The macros per serving will be larger.

Are these gluten-free?

Yes, as written they’re naturally gluten-free because the crust uses almond flour. Always check labels on sweeteners and chocolate to be sure.

How many carbs per bite?

Exact macros vary by brand and add-ins, but a typical bite made with almond flour and allulose lands around 1–2 net carbs each. If you’re tracking closely, plug your specific ingredients into a nutrition calculator.

Can I use Greek yogurt instead of sour cream?

You can.

Choose full-fat Greek yogurt for the best texture. The flavor will be a touch tangier and slightly less rich, but still delicious.

Do I have to use liners?

Liners make removal and cleanup easy. If you skip them, grease the pan very well and chill thoroughly before loosening with a thin knife.
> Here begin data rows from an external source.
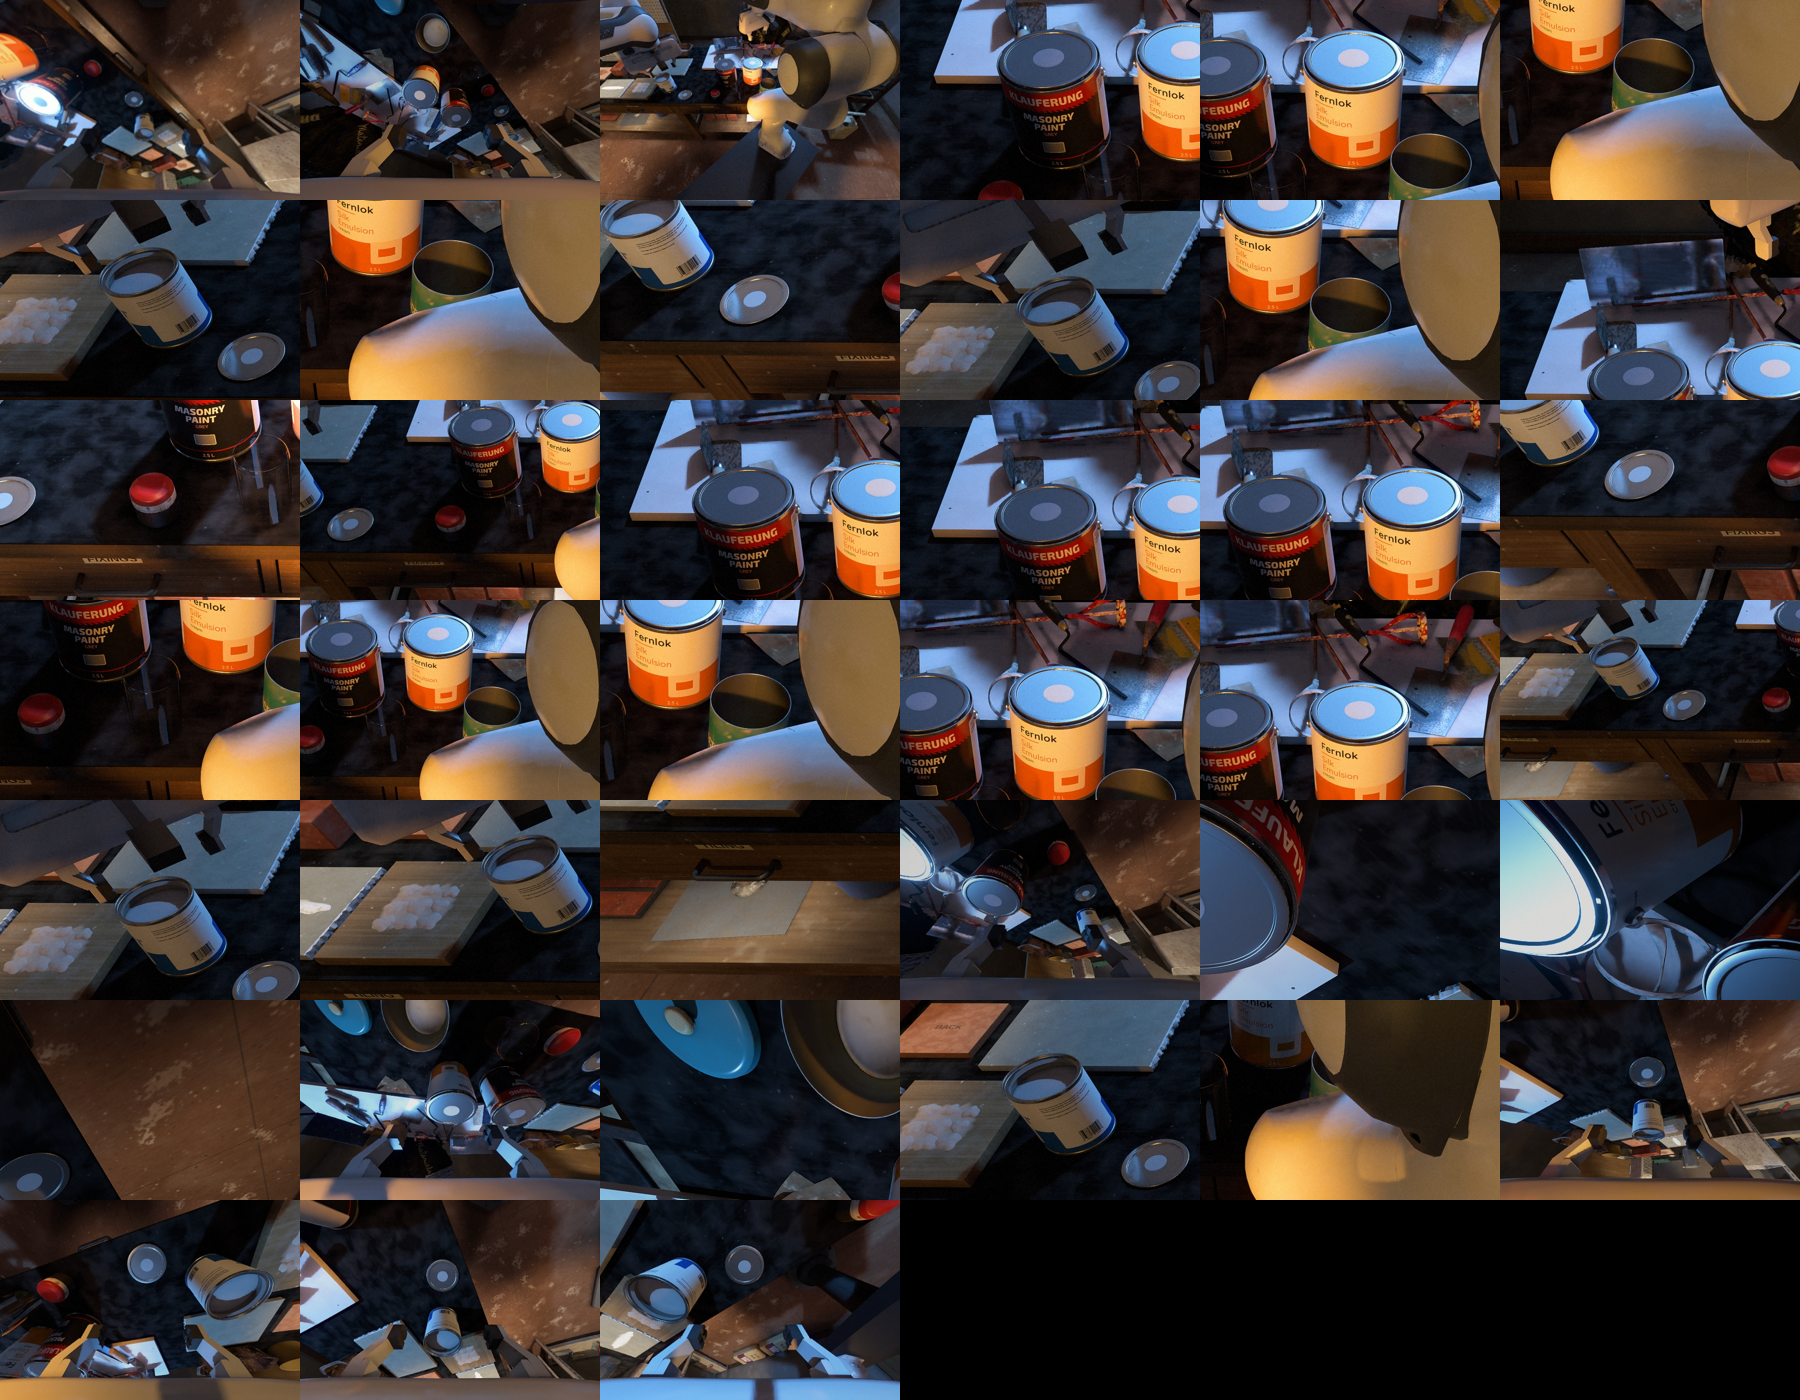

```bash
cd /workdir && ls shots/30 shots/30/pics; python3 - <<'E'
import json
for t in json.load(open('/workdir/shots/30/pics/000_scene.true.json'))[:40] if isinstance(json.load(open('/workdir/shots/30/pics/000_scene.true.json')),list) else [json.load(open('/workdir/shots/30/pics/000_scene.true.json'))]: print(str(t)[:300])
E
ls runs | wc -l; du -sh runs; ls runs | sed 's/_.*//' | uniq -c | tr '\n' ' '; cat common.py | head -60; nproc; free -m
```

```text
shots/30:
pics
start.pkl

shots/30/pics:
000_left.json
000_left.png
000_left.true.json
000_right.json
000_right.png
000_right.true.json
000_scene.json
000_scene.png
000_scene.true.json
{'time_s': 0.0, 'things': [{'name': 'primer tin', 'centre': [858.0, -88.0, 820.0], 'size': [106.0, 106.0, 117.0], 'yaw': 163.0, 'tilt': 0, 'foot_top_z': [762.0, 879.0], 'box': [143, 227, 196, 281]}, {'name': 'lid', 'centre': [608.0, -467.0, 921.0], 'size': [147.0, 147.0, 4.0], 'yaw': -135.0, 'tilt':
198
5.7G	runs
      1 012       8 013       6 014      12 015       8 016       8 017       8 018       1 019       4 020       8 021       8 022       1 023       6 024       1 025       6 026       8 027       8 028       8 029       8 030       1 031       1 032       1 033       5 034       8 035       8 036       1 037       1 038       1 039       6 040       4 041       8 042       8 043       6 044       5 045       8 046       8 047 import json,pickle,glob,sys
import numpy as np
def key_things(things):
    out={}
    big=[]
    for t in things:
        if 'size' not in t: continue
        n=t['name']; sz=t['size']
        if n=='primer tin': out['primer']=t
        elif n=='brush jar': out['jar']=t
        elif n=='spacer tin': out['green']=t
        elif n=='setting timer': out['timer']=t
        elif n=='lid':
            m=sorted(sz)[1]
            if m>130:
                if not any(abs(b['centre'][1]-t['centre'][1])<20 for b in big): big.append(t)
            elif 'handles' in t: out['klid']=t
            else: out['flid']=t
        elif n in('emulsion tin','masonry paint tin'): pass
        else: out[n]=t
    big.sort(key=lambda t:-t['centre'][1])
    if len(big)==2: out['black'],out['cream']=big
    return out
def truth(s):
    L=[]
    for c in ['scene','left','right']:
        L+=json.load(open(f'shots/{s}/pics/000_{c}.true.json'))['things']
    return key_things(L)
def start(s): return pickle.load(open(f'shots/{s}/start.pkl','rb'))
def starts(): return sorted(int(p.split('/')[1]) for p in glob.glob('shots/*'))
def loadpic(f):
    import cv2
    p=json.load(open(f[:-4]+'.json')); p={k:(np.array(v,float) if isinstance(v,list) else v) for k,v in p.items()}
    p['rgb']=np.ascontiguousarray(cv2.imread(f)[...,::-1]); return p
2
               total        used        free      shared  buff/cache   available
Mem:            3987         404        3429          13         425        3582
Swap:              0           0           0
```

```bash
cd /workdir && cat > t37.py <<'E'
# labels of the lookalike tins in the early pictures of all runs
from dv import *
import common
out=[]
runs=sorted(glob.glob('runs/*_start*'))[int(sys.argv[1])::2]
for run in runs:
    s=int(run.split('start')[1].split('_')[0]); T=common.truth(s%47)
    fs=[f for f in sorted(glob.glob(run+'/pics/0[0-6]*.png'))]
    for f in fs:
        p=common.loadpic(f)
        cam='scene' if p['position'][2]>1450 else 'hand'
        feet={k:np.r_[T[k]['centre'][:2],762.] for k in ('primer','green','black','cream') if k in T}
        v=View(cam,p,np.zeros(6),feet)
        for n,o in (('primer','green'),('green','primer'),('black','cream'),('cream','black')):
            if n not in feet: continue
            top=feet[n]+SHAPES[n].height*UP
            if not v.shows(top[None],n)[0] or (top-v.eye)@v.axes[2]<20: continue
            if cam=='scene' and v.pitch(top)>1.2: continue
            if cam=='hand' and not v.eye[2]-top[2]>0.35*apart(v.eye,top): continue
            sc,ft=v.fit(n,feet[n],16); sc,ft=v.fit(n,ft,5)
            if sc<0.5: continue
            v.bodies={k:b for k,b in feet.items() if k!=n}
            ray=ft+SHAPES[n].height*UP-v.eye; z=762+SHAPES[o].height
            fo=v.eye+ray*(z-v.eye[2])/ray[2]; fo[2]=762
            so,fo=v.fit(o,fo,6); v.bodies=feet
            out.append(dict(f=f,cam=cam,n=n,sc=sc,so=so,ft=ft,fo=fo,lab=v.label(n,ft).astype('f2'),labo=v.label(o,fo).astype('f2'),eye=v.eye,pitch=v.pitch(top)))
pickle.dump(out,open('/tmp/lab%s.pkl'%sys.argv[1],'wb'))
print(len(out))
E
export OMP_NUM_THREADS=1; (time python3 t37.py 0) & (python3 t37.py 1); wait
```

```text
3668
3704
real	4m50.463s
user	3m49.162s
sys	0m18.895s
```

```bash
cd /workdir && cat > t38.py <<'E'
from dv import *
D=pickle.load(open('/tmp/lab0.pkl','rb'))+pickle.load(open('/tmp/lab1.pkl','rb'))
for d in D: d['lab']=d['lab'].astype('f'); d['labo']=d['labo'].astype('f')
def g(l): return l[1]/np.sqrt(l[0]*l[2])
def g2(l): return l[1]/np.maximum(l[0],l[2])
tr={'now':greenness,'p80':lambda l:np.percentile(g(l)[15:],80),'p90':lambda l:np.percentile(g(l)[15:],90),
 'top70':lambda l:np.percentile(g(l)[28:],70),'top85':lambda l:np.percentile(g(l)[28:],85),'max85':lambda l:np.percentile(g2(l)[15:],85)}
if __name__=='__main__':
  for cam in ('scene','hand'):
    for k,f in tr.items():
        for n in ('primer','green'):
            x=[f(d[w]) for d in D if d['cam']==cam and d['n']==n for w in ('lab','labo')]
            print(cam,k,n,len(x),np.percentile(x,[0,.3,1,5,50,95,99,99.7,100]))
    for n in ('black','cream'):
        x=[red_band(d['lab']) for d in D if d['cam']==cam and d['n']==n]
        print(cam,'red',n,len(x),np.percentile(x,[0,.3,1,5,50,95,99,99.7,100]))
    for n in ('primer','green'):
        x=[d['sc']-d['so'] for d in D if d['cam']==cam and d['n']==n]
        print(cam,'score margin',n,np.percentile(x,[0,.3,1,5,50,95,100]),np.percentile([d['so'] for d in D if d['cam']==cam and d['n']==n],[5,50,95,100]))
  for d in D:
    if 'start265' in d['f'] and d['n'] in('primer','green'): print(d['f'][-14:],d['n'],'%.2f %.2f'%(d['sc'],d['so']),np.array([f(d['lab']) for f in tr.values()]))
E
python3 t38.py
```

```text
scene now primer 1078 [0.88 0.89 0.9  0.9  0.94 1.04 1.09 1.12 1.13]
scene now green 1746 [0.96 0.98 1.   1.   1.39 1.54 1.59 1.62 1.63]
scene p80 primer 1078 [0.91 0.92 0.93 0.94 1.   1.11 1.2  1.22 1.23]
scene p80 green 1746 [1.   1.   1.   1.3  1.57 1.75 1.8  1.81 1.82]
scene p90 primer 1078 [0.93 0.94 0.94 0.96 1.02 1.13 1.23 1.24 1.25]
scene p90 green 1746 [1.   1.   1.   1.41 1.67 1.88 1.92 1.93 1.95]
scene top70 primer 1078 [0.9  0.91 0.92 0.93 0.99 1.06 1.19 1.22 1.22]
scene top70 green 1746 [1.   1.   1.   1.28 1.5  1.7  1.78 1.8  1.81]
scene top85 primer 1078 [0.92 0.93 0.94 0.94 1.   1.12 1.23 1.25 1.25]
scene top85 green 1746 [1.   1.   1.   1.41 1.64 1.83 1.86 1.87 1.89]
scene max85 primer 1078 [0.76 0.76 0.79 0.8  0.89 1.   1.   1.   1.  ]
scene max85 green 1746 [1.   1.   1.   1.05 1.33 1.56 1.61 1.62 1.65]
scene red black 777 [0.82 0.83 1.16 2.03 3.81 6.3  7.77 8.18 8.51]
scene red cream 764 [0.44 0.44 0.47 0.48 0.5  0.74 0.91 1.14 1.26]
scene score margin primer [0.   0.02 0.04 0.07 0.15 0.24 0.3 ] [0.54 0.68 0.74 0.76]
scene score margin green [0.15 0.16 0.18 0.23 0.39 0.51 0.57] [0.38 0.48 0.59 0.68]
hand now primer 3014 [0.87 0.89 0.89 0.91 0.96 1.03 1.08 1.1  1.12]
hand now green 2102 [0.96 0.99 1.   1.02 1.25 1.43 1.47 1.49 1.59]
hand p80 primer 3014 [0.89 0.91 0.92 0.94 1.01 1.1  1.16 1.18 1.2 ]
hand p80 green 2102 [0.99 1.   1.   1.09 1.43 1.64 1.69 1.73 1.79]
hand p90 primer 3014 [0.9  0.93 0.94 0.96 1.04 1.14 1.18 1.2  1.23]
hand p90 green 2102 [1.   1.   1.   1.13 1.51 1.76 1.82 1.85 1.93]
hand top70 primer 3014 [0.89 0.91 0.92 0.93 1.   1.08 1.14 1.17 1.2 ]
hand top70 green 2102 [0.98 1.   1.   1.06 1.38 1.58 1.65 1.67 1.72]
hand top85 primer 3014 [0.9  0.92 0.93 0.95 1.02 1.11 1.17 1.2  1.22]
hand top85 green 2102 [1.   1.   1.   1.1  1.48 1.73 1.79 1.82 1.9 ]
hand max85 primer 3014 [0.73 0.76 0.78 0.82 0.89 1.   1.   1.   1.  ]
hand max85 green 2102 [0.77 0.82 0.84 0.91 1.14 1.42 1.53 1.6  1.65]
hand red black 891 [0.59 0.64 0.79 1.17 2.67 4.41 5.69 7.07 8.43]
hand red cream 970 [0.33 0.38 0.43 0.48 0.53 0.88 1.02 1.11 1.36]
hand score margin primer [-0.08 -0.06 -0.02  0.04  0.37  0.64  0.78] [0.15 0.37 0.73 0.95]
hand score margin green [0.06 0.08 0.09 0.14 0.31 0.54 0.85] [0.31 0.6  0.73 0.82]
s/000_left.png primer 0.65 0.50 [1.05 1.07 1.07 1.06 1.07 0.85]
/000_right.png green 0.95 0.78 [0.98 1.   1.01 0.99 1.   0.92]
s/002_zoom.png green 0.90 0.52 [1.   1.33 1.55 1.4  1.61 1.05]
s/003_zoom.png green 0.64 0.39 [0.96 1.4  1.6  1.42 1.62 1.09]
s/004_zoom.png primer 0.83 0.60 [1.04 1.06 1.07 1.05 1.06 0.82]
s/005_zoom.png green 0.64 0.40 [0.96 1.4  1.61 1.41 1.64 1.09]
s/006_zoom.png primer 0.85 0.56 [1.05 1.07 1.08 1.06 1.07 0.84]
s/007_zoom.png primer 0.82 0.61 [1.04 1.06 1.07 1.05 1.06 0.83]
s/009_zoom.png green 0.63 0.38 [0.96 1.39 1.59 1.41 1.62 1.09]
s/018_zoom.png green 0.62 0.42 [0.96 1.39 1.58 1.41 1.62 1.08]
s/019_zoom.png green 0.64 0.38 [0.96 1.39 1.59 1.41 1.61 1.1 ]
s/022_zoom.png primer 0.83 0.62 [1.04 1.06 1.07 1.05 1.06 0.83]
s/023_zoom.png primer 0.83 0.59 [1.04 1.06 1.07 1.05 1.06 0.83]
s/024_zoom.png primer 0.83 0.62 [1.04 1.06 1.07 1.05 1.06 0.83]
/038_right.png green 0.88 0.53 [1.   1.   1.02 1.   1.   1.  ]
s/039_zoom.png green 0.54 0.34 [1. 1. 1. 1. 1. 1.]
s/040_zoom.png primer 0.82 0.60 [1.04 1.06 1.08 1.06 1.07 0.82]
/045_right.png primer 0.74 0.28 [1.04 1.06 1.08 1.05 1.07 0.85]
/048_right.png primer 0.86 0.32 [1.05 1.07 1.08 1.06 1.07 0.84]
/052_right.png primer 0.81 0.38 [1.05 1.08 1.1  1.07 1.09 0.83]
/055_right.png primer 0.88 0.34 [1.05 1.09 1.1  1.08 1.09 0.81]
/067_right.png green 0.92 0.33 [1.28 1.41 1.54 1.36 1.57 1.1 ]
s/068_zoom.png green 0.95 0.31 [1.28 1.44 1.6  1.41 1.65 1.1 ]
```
Expect a few to stick without liners.

Final Thoughts

Keto Cheesecake Bites are the kind of dessert that feels special without taking over your afternoon. The steps are simple, the texture is lush, and the flavors are easy to tweak. Keep a stash in the fridge or freezer for an instant treat that fits your goals.

Whether you dress them up for guests or keep them plain for a weeknight sweet, they deliver classic cheesecake comfort with a low-carb twist.